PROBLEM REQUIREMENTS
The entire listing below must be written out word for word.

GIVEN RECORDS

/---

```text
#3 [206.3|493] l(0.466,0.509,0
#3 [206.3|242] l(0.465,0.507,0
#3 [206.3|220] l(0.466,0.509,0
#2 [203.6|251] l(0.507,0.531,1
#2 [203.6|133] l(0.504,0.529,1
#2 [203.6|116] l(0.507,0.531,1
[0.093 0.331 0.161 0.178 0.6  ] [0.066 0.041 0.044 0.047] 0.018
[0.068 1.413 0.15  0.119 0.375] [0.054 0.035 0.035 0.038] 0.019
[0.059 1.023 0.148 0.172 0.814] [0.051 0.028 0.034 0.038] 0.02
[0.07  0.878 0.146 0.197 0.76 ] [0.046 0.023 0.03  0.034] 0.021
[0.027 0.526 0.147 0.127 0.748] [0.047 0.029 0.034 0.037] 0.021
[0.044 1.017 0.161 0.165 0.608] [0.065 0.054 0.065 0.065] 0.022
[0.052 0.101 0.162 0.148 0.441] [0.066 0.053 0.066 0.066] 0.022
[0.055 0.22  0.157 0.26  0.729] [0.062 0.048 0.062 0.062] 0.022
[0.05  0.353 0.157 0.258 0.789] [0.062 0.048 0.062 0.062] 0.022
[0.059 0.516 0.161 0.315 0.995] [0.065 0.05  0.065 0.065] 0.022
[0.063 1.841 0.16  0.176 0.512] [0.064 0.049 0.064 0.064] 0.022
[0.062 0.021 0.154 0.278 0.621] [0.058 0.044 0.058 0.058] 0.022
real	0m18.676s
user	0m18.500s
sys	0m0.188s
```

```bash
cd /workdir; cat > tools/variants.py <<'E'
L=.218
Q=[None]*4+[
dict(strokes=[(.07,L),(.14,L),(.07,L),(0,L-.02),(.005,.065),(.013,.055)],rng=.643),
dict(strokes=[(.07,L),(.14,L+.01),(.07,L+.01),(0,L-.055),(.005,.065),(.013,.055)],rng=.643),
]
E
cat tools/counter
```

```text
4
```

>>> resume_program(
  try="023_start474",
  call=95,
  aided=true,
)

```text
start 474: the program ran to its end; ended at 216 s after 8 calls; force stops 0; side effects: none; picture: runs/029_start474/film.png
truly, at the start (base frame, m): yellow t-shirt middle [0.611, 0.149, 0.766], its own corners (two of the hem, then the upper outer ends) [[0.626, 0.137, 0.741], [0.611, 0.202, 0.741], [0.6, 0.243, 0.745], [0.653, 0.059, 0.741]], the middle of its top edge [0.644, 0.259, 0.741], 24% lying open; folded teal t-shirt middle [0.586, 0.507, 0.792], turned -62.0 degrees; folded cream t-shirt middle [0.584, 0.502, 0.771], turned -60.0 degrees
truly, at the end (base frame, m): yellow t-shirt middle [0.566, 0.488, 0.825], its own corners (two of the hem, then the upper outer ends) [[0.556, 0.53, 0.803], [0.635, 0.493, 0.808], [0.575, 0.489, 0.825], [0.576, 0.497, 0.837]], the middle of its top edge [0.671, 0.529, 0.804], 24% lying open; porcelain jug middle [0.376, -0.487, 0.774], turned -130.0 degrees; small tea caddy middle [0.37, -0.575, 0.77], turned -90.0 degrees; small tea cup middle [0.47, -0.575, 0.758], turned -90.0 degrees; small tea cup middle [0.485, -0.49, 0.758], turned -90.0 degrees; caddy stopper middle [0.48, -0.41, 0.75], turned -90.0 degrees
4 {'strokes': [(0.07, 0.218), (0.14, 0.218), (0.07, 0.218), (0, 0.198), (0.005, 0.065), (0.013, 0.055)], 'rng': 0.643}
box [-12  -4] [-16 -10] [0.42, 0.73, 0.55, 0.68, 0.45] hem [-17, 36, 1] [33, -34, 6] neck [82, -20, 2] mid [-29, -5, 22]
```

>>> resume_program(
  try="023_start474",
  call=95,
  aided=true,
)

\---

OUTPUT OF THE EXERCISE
```text
#3 [206.3|493] l(0.466,0.509,0
#3 [206.3|242] l(0.465,0.507,0
#3 [206.3|220] l(0.466,0.509,0
#2 [203.6|251] l(0.507,0.531,1
#2 [203.6|133] l(0.504,0.529,1
#2 [203.6|116] l(0.507,0.531,1
[0.093 0.331 0.161 0.178 0.6  ] [0.066 0.041 0.044 0.047] 0.018
[0.068 1.413 0.15  0.119 0.375] [0.054 0.035 0.035 0.038] 0.019
[0.059 1.023 0.148 0.172 0.814] [0.051 0.028 0.034 0.038] 0.02
[0.07  0.878 0.146 0.197 0.76 ] [0.046 0.023 0.03  0.034] 0.021
[0.027 0.526 0.147 0.127 0.748] [0.047 0.029 0.034 0.037] 0.021
[0.044 1.017 0.161 0.165 0.608] [0.065 0.054 0.065 0.065] 0.022
[0.052 0.101 0.162 0.148 0.441] [0.066 0.053 0.066 0.066] 0.022
[0.055 0.22  0.157 0.26  0.729] [0.062 0.048 0.062 0.062] 0.022
[0.05  0.353 0.157 0.258 0.789] [0.062 0.048 0.062 0.062] 0.022
[0.059 0.516 0.161 0.315 0.995] [0.065 0.05  0.065 0.065] 0.022
[0.063 1.841 0.16  0.176 0.512] [0.064 0.049 0.064 0.064] 0.022
[0.062 0.021 0.154 0.278 0.621] [0.058 0.044 0.058 0.058] 0.022
real	0m18.676s
user	0m18.500s
sys	0m0.188s
```

```bash
cd /workdir; cat > tools/variants.py <<'E'
L=.218
Q=[None]*4+[
dict(strokes=[(.07,L),(.14,L),(.07,L),(0,L-.02),(.005,.065),(.013,.055)],rng=.643),
dict(strokes=[(.07,L),(.14,L+.01),(.07,L+.01),(0,L-.055),(.005,.065),(.013,.055)],rng=.643),
]
E
cat tools/counter
```

```text
4
```

>>> resume_program(
  try="023_start474",
  call=95,
  aided=true,
)

```text
start 474: the program ran to its end; ended at 216 s after 8 calls; force stops 0; side effects: none; picture: runs/029_start474/film.png
truly, at the start (base frame, m): yellow t-shirt middle [0.611, 0.149, 0.766], its own corners (two of the hem, then the upper outer ends) [[0.626, 0.137, 0.741], [0.611, 0.202, 0.741], [0.6, 0.243, 0.745], [0.653, 0.059, 0.741]], the middle of its top edge [0.644, 0.259, 0.741], 24% lying open; folded teal t-shirt middle [0.586, 0.507, 0.792], turned -62.0 degrees; folded cream t-shirt middle [0.584, 0.502, 0.771], turned -60.0 degrees
truly, at the end (base frame, m): yellow t-shirt middle [0.566, 0.488, 0.825], its own corners (two of the hem, then the upper outer ends) [[0.556, 0.53, 0.803], [0.635, 0.493, 0.808], [0.575, 0.489, 0.825], [0.576, 0.497, 0.837]], the middle of its top edge [0.671, 0.529, 0.804], 24% lying open; porcelain jug middle [0.376, -0.487, 0.774], turned -130.0 degrees; small tea caddy middle [0.37, -0.575, 0.77], turned -90.0 degrees; small tea cup middle [0.47, -0.575, 0.758], turned -90.0 degrees; small tea cup middle [0.485, -0.49, 0.758], turned -90.0 degrees; caddy stopper middle [0.48, -0.41, 0.75], turned -90.0 degrees
4 {'strokes': [(0.07, 0.218), (0.14, 0.218), (0.07, 0.218), (0, 0.198), (0.005, 0.065), (0.013, 0.055)], 'rng': 0.643}
box [-12  -4] [-16 -10] [0.42, 0.73, 0.55, 0.68, 0.45] hem [-17, 36, 1] [33, -34, 6] neck [82, -20, 2] mid [-29, -5, 22]
```

>>> resume_program(
  try="023_start474",
  call=95,
  aided=true,
)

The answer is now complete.